In Saranap, California, Payton Jordan opened the letter that Louie had tossed out the window of Green Hornet as the plane taxied for its last takeoff. “Dear Payton and Marge,” it read. “I am still alive and kickin around, why I don’t know.”
That little turkey’d better take care of himself, Jordan thought.

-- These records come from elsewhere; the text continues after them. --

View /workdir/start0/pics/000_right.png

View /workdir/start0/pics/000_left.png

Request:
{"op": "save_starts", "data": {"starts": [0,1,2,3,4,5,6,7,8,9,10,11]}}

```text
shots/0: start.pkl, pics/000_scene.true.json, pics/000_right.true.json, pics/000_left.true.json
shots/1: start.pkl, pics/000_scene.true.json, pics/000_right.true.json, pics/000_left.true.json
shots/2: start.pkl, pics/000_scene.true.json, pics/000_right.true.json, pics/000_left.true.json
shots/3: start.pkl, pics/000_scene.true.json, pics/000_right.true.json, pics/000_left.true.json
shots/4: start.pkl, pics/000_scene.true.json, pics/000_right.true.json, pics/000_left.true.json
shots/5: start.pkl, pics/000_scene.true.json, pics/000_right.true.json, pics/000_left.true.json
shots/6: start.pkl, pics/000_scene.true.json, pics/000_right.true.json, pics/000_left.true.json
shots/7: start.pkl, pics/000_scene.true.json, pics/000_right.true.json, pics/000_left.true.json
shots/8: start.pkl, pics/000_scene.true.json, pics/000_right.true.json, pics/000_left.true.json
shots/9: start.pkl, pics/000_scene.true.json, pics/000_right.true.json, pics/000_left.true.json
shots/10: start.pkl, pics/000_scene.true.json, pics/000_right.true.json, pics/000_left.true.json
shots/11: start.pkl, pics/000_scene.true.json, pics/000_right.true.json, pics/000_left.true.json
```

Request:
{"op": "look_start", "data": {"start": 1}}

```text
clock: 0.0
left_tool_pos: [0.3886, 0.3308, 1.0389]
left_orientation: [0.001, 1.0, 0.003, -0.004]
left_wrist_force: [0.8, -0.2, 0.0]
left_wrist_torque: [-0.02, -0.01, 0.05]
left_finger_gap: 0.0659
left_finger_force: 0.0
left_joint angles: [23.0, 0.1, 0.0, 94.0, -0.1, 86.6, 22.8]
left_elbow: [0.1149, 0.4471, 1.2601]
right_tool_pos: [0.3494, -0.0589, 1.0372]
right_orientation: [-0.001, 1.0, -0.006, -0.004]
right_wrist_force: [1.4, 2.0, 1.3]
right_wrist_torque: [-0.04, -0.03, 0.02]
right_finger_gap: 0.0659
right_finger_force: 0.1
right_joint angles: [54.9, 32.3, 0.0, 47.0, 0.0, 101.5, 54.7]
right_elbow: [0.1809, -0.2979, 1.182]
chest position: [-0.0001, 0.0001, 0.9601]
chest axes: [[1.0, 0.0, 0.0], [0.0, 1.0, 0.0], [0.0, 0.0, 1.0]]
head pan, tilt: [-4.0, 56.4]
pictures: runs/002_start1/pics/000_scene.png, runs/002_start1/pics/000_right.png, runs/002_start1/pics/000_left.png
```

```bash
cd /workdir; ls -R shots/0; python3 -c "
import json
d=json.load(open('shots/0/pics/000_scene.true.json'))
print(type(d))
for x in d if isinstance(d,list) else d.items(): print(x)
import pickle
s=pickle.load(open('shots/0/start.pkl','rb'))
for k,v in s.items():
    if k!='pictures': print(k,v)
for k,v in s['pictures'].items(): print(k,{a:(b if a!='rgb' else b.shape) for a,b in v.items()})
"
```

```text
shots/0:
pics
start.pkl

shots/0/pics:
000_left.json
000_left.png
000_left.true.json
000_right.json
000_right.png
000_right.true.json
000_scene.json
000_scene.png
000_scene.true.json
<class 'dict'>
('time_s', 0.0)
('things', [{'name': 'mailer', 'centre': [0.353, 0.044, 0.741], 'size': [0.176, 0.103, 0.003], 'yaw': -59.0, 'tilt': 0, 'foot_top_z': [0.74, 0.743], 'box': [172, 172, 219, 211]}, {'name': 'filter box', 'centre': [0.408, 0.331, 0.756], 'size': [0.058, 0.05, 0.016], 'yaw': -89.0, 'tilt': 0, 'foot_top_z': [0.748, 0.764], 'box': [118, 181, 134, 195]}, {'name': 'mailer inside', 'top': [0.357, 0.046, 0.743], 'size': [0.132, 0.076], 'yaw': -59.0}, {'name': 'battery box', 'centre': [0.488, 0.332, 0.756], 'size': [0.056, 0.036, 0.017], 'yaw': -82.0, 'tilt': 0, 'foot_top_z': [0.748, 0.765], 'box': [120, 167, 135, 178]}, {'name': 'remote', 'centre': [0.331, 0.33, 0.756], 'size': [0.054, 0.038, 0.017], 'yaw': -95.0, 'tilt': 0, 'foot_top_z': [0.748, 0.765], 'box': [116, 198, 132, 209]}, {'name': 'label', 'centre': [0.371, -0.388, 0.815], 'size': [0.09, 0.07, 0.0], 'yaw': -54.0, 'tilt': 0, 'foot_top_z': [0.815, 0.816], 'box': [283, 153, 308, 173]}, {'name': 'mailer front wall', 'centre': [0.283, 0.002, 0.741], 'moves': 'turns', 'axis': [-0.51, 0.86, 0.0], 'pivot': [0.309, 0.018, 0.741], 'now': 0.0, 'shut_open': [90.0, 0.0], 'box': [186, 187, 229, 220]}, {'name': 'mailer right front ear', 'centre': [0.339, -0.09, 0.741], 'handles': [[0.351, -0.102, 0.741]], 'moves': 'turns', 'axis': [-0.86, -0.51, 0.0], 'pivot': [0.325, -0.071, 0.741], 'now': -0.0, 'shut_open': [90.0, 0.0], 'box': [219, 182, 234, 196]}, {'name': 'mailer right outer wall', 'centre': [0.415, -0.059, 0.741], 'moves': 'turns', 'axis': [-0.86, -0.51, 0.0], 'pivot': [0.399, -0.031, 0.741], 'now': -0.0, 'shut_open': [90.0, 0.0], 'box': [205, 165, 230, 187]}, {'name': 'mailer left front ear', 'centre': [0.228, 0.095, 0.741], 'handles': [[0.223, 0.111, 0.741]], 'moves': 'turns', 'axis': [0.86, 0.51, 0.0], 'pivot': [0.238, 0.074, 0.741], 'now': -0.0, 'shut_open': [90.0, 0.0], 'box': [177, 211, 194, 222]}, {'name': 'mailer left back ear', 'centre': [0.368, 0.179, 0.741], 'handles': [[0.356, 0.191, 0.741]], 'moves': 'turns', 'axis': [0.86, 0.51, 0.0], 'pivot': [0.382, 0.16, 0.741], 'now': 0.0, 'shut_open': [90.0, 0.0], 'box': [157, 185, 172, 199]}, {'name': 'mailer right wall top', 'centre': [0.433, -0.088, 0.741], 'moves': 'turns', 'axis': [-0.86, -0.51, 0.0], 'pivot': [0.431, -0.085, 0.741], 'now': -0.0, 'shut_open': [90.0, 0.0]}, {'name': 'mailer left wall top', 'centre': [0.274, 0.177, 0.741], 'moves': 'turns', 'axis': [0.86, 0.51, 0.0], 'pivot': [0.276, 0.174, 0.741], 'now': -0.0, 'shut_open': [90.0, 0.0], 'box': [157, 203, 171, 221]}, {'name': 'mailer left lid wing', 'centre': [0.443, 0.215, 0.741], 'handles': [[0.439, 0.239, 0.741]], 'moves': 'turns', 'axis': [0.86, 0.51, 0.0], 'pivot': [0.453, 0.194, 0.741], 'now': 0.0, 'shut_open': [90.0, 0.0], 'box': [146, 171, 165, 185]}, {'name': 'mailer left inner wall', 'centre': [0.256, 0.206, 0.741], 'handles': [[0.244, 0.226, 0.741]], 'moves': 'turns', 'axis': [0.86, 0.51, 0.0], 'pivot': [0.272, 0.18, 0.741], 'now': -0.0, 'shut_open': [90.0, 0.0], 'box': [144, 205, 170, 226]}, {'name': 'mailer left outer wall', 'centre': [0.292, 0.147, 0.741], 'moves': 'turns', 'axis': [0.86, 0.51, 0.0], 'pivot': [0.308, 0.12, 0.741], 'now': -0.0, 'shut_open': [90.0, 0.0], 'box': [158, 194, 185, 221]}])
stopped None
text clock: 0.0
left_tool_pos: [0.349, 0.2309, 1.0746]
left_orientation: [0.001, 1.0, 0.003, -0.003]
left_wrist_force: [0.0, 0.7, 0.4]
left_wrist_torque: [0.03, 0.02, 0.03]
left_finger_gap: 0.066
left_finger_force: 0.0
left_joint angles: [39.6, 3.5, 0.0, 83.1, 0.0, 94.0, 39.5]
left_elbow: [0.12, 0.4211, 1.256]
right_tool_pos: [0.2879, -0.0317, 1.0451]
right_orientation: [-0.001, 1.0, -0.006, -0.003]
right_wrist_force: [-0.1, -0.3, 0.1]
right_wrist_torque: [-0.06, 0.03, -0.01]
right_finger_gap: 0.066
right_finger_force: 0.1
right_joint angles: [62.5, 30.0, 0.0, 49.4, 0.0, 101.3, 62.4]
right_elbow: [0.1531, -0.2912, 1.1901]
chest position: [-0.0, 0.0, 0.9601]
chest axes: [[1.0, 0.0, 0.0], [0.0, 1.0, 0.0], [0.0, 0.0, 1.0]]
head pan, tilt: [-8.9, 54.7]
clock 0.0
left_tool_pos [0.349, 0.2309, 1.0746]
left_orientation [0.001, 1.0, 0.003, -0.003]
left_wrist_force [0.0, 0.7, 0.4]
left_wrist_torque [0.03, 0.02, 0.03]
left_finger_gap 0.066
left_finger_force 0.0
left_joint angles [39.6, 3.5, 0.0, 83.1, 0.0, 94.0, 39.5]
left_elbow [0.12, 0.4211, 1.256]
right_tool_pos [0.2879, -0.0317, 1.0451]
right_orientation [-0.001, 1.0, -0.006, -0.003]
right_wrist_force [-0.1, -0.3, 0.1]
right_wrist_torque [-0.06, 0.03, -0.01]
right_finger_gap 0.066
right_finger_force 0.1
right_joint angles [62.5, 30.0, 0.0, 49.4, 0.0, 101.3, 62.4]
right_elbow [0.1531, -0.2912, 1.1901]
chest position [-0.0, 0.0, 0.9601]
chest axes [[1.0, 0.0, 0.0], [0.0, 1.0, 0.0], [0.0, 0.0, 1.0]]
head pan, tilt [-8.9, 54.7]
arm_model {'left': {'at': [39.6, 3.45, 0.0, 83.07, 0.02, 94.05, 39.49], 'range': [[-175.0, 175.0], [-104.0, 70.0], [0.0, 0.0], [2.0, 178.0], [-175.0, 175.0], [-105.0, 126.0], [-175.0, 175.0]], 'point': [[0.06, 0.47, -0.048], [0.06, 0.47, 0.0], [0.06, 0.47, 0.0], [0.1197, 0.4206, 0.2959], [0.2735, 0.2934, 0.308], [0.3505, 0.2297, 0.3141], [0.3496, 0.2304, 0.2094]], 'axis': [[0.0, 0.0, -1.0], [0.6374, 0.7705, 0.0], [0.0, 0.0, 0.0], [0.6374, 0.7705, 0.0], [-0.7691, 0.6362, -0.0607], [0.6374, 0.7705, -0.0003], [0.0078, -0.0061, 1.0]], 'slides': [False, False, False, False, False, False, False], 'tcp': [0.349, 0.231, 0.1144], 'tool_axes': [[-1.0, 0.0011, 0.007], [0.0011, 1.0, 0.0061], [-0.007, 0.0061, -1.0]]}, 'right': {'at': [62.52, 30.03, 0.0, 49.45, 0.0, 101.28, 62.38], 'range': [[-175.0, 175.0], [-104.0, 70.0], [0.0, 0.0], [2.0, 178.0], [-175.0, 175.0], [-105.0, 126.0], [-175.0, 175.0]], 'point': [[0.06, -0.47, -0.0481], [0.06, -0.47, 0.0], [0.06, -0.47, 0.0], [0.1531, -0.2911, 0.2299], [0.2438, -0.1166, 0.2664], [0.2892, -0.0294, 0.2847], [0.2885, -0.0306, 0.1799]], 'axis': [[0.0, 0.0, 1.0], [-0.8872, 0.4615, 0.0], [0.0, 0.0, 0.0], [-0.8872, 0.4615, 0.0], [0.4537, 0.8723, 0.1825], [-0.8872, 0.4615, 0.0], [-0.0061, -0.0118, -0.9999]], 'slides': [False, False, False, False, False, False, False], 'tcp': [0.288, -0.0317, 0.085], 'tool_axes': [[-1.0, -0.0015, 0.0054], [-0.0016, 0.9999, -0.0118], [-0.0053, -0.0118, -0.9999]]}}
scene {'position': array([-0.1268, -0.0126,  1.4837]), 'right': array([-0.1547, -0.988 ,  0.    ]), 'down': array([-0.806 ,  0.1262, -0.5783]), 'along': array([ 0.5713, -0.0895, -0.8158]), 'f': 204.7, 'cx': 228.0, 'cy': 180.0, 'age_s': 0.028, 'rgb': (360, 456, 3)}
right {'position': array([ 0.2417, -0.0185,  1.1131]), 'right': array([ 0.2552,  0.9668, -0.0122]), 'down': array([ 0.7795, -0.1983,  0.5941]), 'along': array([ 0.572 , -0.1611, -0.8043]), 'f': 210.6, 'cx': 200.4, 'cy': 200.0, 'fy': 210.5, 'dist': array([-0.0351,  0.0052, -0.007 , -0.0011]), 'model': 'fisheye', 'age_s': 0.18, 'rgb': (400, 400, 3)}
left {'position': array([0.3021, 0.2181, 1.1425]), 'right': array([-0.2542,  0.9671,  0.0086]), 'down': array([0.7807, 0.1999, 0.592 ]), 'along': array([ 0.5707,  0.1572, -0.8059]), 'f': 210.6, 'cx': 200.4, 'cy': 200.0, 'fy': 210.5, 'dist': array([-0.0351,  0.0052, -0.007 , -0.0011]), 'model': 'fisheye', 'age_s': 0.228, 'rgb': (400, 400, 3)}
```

Phil’s last letter to Cecy reached her in Princeton, Indiana, where she was finishing her first year as a high school teacher. In his letter, Phil had written of the moon over Hawaii and how it reminded him of the last time he was with her. “I never will forget that time I spent there with you. There are a lot of things which I’ll never forget while I was with you, sweet—I’m waiting for the day when we can begin doing things together again as we used to do.” He had closed this letter as he had so many others: “I love you, I love you, I love you.”
No more messages would come from the lost men. Pete’s letter to Louie made its way to the postmaster in San Francisco, where the 11th Bomb Group’s mail was sorted. Someone wrote Missing at sea on the outside and dropped it back in the mail to Pete.
——
A week had passed since Green Hornet had vanished. Intensive searching had yielded nothing. Every man on Phil’s crew was officially declared missing, and in Washington, the process of informing family members was set in motion. The men from Daisy Mae were told to return the plane from Palmyra to Oahu. The search had been abandoned. The crew was dejected—they wanted to go on looking. As they flew back to Oahu, they talked of the lost men.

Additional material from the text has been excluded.